这是我尝试过的代码:
booksa = [book[i] for book in books for k in range(len(lista)) for i in lista[k][0] ]
booksb = [book[j] for book in books for e in range(len(lista)) for j in lista[e][1] ]
嗨,我不太熟悉列表中的循环-列表理解。我有一个名为'books'的列表和一个名为'lista'的列表。

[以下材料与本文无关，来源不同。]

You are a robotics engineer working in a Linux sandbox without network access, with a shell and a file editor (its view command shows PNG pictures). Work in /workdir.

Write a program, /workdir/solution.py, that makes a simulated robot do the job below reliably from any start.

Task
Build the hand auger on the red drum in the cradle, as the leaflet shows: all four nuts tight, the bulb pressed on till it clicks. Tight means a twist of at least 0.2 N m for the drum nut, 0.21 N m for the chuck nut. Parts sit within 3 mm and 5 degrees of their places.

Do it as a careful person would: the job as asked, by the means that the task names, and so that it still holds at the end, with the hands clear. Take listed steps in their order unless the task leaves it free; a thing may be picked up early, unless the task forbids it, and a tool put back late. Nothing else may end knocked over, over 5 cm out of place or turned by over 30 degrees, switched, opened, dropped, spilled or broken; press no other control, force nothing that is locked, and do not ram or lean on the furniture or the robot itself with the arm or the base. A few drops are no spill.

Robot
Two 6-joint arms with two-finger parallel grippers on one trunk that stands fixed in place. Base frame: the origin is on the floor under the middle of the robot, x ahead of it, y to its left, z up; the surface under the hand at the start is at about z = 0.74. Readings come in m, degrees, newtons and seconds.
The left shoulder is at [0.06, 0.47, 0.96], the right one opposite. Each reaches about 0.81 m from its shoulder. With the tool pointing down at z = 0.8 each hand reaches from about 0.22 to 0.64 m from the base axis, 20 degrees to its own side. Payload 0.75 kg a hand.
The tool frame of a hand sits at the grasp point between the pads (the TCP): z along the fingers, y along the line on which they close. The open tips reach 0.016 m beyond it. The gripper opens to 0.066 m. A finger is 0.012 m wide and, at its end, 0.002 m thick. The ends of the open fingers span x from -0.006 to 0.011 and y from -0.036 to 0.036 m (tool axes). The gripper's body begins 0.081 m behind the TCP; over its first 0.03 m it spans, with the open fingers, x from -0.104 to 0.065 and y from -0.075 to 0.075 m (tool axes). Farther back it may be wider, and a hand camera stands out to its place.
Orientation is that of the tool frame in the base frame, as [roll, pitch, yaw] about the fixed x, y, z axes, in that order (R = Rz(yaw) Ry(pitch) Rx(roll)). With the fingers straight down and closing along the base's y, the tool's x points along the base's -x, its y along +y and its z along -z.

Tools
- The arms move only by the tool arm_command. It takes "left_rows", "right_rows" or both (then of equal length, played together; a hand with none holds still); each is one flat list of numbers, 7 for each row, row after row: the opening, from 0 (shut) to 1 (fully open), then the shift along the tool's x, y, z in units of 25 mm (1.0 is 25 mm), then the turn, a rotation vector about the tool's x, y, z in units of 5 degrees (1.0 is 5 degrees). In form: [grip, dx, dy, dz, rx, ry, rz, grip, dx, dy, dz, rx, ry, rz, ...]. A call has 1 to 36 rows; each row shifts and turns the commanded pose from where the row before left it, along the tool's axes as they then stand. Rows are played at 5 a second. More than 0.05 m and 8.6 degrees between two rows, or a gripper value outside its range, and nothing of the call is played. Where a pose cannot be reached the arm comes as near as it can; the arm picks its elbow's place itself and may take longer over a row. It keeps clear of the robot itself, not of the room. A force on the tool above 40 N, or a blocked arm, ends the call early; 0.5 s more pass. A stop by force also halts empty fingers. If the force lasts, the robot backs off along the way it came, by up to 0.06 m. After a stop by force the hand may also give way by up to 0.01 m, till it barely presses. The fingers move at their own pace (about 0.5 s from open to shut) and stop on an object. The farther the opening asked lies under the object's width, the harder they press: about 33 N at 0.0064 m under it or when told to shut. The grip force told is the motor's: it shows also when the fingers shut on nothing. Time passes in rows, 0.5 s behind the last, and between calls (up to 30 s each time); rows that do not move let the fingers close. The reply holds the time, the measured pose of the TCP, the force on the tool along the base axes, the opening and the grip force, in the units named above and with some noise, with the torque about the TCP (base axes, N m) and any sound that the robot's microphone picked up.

我想在books中找到lista中每个元组的第二个元素,并将相应的对存储在列表booksa和booksb中。
books = [(17,5), (3,55), (5,12), (14,9), (16,1), (9,5), (5,6), (18,13), (19,7), (1,20), (4,12), (11,1), (8,6), (8,18), (3,4), (13,7), (17,22), (20,7)]
lista = [[(0,9), (3,10), (6,15)]]
例如,对于(0,9)中的lista,我们回顾books并在17中找到(17,5)(0表示第一个元组),然后将17放入booksa,并将7(9表示第八元组)放入(9,5)。
我该如何在列表中使用一些“ for”循环?
答案 0 :(得分:2)
应用的逻辑如下:
lista元组元素中的第一项,并使用它索引到books列表中,并获取存在的元组的第一项,以添加到booksa lista元组元素中的第二项,并使用它索引到books列表中,并获取存在的元组的第二项,以添加到booksb 检查以下代码:
books = [(17,5), (3,55), (5,12), (14,9), (16,1), (9,5), (5,6), (18,13), (19,7), (1,20), (4,12), (11,1), (8,6), (8,18), (3,4), (13,7), (17,22), (20,7)]
lista = [[(0,9), (3,10), (6,15)]]
booksa = []
booksb = []
for x in lista:
for y in x:
booksa.append(books[y[0]][0])
booksb.append(books[y[1]][1])
print ("booksa = %s" %(booksa))
print ("booksb = %s" %(booksb))
输出:
booksa = [17, 14, 5]
booksb = [20, 12, 7]
答案 1 :(得分:1)
使用列表理解
books = [(17,5), (3,55), (5,12), (14,9), (16,1), (9,5), (5,6), (18,13), (19,7), (1,20), (4,12), (11,1), (8,6), (8,18), (3,4), (13,7), (17,22), (20,7)]
lista = [[(0,9), (3,10), (6,15)]]
booksa = [books[k[0]][0] for j in lista for k in j]
booksb = [books[k[1]][1] for j in lista for k in j]
"""
# output
booksa = [17, 14, 5]
booksb = [20, 12, 7]
"""
答案 2 :(得分:0)
您可以使用元组拆包来提高可读性:
booksa = [books[i][0] for i, _ in lista[0]]
# [17, 14, 5]
booksb = [books[j][1] for _, j in lista[0]]
# [20, 12, 7]
如果lista中有多个子列表,请使用itertools.chain(lista)而不是lista[0]。